Intelligent complex adaptive systems (ICAS) are heterogeneous systems that integrate analog and digital components, along with communication channels through which these components exchange data. Some of the prime components of an ICAS – having a measurable impact on its operational efficiency and productivity – are its sensors and actuators. These are the devices that allow the ICAS to collect data from its environment, as well as to use these data to steer itself toward a desirable direction. Generally speaking, they should be carefully selected to ensure that the system has a good level of observability and controllability, though additional specifications may also be placed depending on the underlying application's specifics. This problem of properly choosing the ICAS' sensors (or actuators) is called the sensor (or actuator) selection problem. In this talk, I will present data driven actuator and sensor selection algorithms, which choose the actuators and sensors of the ICAS while maximizing resiliency. Specifically, model-free learning-based actuator and sensor selection schemes will be proposed to optimize metrics of controllability, observability, and attack resilience for ICAS. I will show how you can use reinforcement learning to select such sensors and actuators with state and output feedback in continuous and discrete-time systems. I will finally present simulation examples with large-scale systems.
 

Bio:
Kyriakos G. Vamvoudakis was born in Athens, Greece. He received the Diploma (a 5-year degree, equivalent to a Master of Science) in electronic and computer engineering from the Technical University of Crete, Greece in 2006 with highest honors. After moving to the United States, he studied at The University of Texas at Arlington with Frank L. Lewis as his advisor, and he received his M.S. and Ph.D. in electrical engineering in 2008 and 2011 respectively.

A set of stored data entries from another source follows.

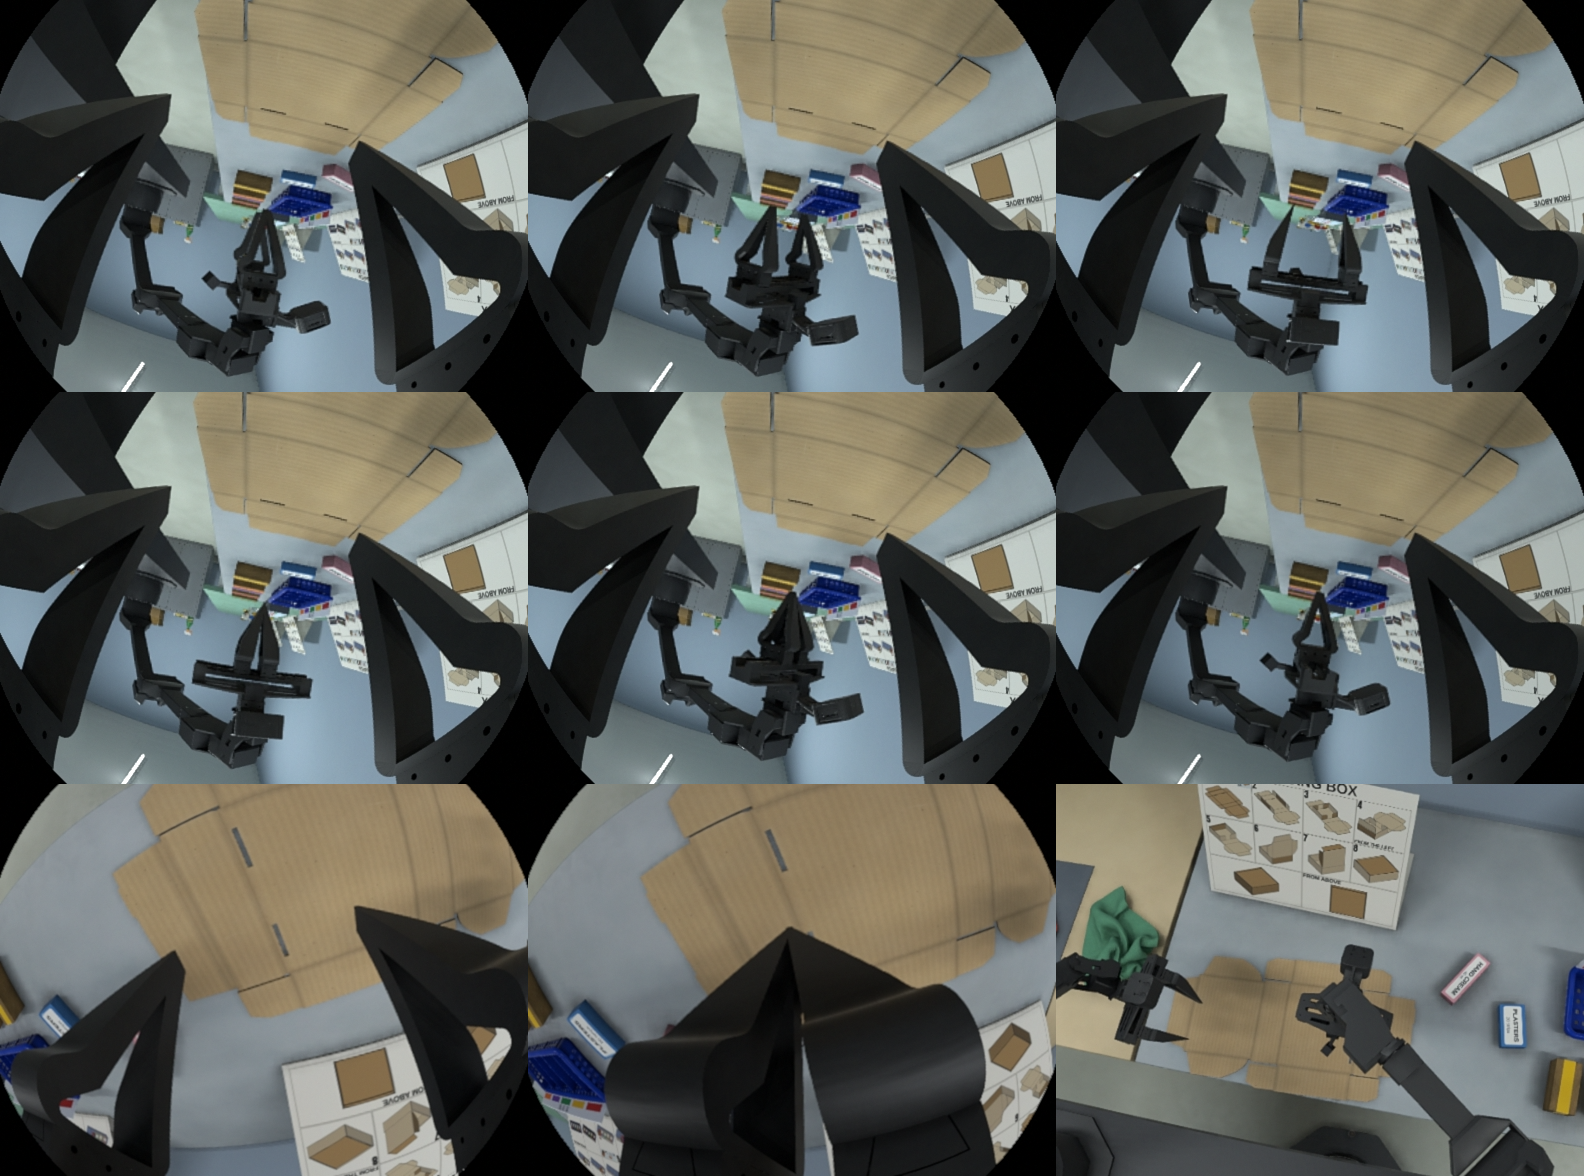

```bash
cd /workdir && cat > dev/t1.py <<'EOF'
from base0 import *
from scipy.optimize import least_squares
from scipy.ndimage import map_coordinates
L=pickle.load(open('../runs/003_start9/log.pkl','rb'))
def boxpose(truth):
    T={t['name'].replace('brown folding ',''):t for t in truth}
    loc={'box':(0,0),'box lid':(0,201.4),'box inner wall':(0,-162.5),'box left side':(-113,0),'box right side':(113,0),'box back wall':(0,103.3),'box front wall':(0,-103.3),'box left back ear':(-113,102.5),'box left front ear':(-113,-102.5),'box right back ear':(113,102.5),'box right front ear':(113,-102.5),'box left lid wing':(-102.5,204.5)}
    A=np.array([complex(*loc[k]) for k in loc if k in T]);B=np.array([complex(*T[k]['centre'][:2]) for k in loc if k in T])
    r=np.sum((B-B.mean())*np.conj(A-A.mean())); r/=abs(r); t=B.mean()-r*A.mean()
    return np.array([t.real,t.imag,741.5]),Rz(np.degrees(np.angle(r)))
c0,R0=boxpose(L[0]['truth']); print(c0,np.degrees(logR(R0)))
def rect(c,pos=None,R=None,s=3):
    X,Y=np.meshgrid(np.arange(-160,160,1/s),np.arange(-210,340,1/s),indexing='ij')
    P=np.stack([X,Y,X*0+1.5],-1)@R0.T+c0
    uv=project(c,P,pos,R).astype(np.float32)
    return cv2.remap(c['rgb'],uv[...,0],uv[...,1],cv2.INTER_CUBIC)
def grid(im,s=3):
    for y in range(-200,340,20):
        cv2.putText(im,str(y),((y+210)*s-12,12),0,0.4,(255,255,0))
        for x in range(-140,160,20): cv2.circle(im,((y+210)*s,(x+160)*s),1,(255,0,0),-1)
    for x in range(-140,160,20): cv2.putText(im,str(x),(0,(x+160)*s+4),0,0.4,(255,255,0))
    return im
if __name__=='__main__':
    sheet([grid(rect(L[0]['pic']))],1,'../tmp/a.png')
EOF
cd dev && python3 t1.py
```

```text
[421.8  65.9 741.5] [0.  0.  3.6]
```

During the period from 2012 to 2016 he was project research scientist at the Center for Control, Dynamical Systems and Computation at the University of California, Santa Barbara. He was an assistant professor at the Kevin T. Crofton Department of Aerospace and Ocean Engineering at Virginia Tech until 2018.

Prof. Vamvoudakis currently serves as the Dutton-Ducoffe Endowed Professor at The Daniel Guggenheim School of Aerospace Engineering at Georgia Tech. His expertise is in reinforcement learning, control theory, game theory, cyber-physical security, bounded rationality, and safe/assured autonomy. Dr. Vamvoudakis is the recipient of a 2019 ARO YIP award, a 2018 NSF CAREER award, a 2018 DoD Minerva Research Initiative Award, a 2021 GT Chapter Sigma Xi Young Faculty Award and his work has been recognized with best paper nominations and several international awards including the 2016 International Neural Network Society Young Investigator (INNS) Award, the Best Paper Award for Autonomous/Unmanned Vehicles at the 27th Army Science Conference in 2010, the Best Presentation Award at the World Congress of Computational Intelligence in 2010, and the Best Researcher Award from the Automation and Robotics Research Institute in 2011.

He currently is a member of the IEEE Control Systems Society Conference Editorial Board, an associate editor of numerous publications, including Automatica; IEEE Transactions on Automatic Control; IEEE Transactions on Neural Networks and Learning Systems; IEEE Computational Intelligence Magazine; IEEE Transactions on Systems, Man, and Cybernetics: Systems; IEEE Transactions on Artificial Intelligence; Neurocomputing; Journal of Optimization Theory and Applications; and of Frontiers in Control Engineering-Adaptive, Robust and Fault Tolerant Control.